Feminist Tellings 1: Sustainable Ways of Knowing
In two, linked roundtables sponsored by the AAAS Feminisms Section, we explore diverse ways of being, knowing, and speaking in the academy that are rooted in Asian American and other feminist traditions. To tell is to manifest experience and knowledge in forms (potentially) legible to others; telling is at the core of what we do as scholars, teachers, and activists. We offer a series of 5-7 minute "tellings" that are scholarly or research-based, and/or creative or reflective tellings that represent other areas of our lives, for example, our artist, activist, organizer, survivor, and mentor/mentee selves. We are inspired by feminist-of-color modes of telling, such as Maxine Hong Kingston’s “talk-story,” a vital way of knowing through story, and Audre Lorde’s powerful “transformation of silence into language and action.” We also bear in mind chimeric modes of listening and interpreting, such as Trinh T. Minh-ha’s observation that there is a “magical” quality to stories that reveal; Mira Shimabukuro’s urging that we “attend to” circumstances in which stories are told; and the visioning-healing encouraged by Mimi Khúc’s collaborative “Asian American Tarot.” We recognize the need for theories, vocabularies, values, and collaborations that accept our embodied experience as not only legitimate but vital. Together we take stock and envision: How do we arrive in our present moment intellectually, creatively, spiritually, and ethically as Asian American(ist) feminist scholars? How do our myriad genealogies shape our values and approaches, career paths, and ultimately, tellings to the world? How might we turn lessons arising from our exploration into a sustainable path forward in (relation to) academia?
In Feminist Tellings 1: Sustainable Ways of Knowing, we explore epistemologies, conceptual frameworks, methodologies, and styles of academic writing that are shaped by Asian American feminist thought and praxis. These tellings come from our experiences doing research as feminist scholars.
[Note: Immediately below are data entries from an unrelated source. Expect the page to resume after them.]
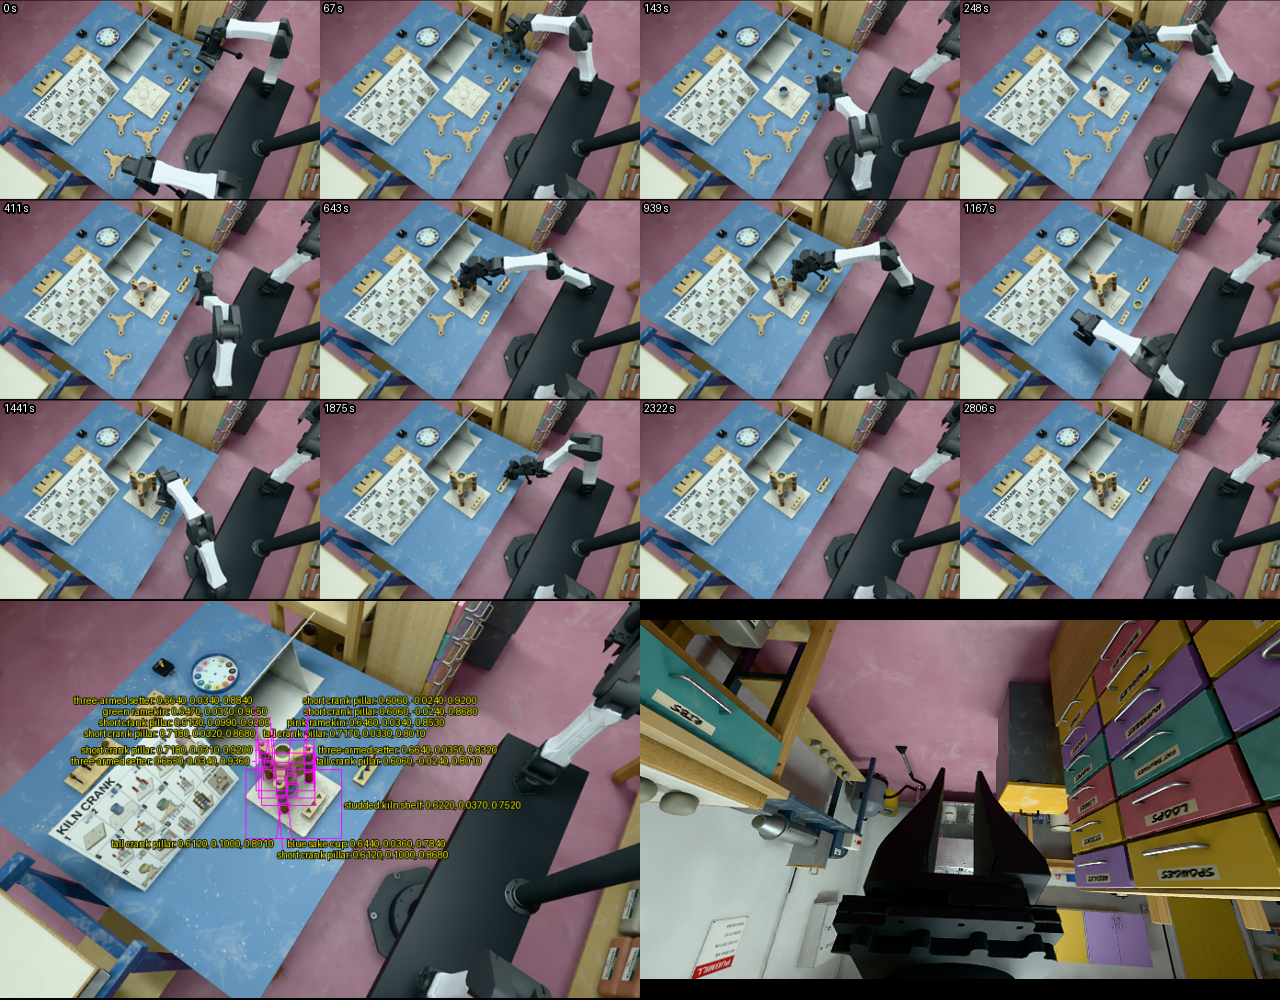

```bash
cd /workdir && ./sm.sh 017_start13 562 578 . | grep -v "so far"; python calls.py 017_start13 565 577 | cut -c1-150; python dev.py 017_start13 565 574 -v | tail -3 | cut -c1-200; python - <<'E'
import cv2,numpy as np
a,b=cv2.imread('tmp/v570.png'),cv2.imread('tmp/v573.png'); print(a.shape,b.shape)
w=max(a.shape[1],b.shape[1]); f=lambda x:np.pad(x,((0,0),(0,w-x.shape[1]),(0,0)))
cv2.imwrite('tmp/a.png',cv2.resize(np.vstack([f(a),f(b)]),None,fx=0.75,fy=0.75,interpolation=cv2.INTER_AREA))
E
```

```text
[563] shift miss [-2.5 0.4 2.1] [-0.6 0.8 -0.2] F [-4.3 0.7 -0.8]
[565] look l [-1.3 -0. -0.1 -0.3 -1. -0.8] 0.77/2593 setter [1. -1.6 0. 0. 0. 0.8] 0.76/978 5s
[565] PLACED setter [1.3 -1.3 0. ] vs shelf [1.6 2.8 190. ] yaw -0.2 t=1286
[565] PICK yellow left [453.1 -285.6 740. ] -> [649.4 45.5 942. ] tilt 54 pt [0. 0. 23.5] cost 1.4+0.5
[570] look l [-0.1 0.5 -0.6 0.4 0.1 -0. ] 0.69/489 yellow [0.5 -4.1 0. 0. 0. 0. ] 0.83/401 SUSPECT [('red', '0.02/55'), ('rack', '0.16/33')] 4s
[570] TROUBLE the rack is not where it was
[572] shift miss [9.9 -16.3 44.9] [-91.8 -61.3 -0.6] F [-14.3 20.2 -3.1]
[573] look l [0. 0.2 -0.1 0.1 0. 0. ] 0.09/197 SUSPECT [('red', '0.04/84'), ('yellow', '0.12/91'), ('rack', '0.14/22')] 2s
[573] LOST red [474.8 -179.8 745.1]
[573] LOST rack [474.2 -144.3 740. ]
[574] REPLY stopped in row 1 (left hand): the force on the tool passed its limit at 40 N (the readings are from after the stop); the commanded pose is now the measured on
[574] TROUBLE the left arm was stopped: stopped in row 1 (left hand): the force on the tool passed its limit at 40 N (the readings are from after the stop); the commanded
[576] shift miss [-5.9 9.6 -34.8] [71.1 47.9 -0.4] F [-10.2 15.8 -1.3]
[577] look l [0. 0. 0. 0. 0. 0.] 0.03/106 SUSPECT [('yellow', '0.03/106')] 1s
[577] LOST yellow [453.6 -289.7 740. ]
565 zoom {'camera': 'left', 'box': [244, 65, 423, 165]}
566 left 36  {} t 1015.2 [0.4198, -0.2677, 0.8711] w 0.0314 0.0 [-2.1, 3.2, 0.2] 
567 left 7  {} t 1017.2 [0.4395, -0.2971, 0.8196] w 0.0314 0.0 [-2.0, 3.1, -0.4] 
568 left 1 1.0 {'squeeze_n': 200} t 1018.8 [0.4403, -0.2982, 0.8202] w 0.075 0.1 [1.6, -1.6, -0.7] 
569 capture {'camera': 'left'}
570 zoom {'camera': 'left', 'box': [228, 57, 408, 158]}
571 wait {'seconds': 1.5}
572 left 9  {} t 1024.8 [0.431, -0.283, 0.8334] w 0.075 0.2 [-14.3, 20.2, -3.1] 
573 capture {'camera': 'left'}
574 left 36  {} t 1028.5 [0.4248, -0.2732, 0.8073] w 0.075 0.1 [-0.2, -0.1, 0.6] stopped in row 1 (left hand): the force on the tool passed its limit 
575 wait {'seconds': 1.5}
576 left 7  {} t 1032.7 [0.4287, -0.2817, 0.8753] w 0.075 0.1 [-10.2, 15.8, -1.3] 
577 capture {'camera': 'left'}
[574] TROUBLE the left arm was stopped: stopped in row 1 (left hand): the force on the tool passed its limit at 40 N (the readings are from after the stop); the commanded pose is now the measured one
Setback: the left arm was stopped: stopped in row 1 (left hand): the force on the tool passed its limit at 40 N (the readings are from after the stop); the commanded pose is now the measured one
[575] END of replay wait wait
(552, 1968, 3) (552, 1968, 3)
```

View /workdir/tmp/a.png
Our tellings reflect unexpected lessons and convergences, reversals, disruptions, and reconceptualizations that arose as we developed frameworks consistent with our embodied experience and our intellectual, social, and political commitments. The panel is chaired by Mai-Linh Hong, who briefly introduces the linked sessions. Kylie Ching discusses collaboration and the co-constitution of knowledge, which entails decentering the scholar as a figure of authority. Lan Duong shares her retelling of Western feminist theory through the lens of refugee girlhood. Nadia Kim reflects upon her work with women-of-color environmental justice activists, whose practices of testimony and reciprocal care suggest a reconceptualizing of “citizenship.” Sandra So Hee Chi Kim discusses her trajectory as a scholar, educator, and community organizer, inspired by activists like Grace Lee Boggs and adrienne marie brown. Christine Peralta develops “Epistemologies of the Annoying” as a theoretical framework that arose from both embodied experience in academia and research on non-elite women’s intellectual history. Valerie Soe discusses the role of collaboration in her filmmaking about the Auntie Sewing Squad, a feminist-of-color mutual aid organization. May Yang offers refusal of legibility as an analytic to frame her work as an artist-scholar, drawing lessons from refugee women who feign incomprehension to refuse interrogation.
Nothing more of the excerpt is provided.